Dr. David B. Adams – Psychological Blog

Psychology of Injury, Pain, Anxiety and Depression

Chaos

chaosChaos: The key elements are the frequent changing of self of self (jobs), risk taking behaviors, intense and unstable relationships and the probability that his idealized friend (supervisor) made him momentarily feel humiliated and abandoned, thereby triggering rage.

While the patient’s emotional anguish may be attributed by him to his injury, it is, indeed, part of a pattern that emerged early in life and resulted in his failure to form a cohesive and stable personality. This can arise from trauma during development although there appears to be suggestion that this may also be a genetic vulnerability. The international classification of diseases (ICD-10) refers to emotionally unstable personality.

We currently refer to this chaos as borderline personality disorder (BPD), a term to which many object. The people with BPD are being highly sensitive to rejection and spending a lot of time thinking about and feeling afraid of possible abandonment. Such individuals have an unusually intense sensitivity in relationships with others, difficulty regulating emotions, and impulsivity. The feel unsure of their personal identity and values and will change direction and careers repeatedly. They have paranoid thoughts when under stress. They often feel severe detachment from physical and emotional experiences (CF. dissociation).

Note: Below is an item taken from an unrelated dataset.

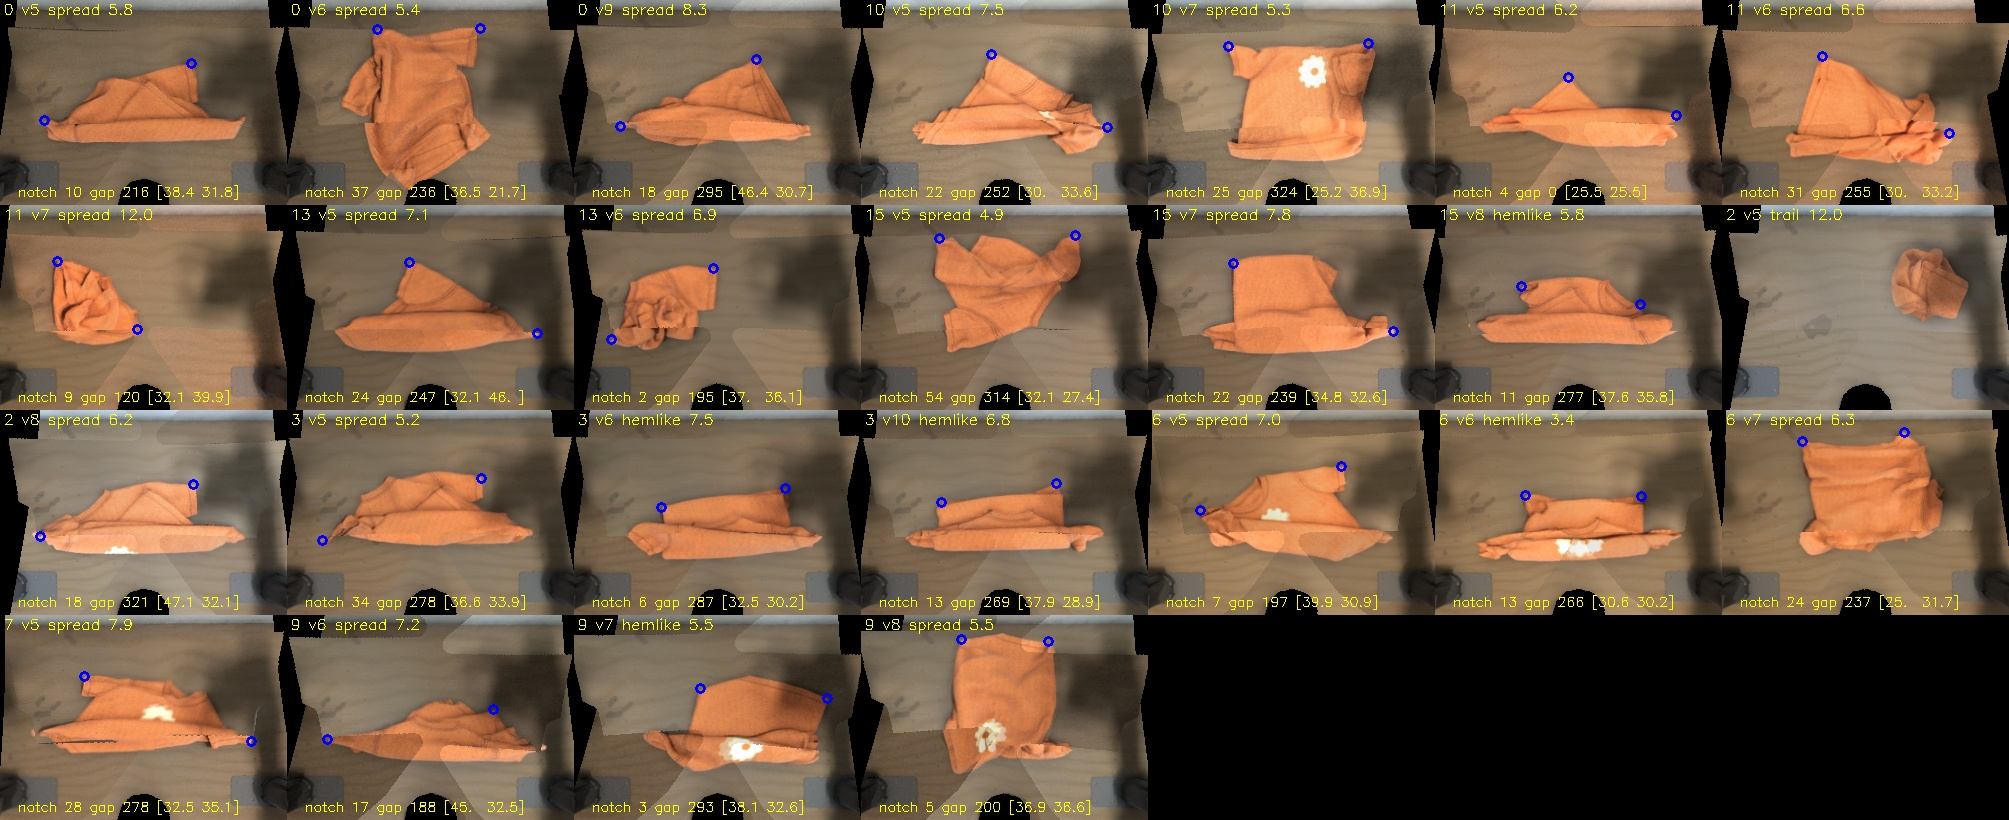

Such patients feel emotions more easily, more deeply, and for longer than others do. Their emotions in people repeatedly re-fire, or reinitiate, prolonging their emotional reactions even further. It takes a long time for such individuals to return to a stable emotional baseline following an intense emotional experience. Individuals with BPD are often exceptionally idealistic, joyful, and loving but feel overwhelmed by negative emotions, experiencing intense grief instead of sadness, shame and humiliation instead of mild embarrassment, rage instead of annoyance, and panic instead of nervousness.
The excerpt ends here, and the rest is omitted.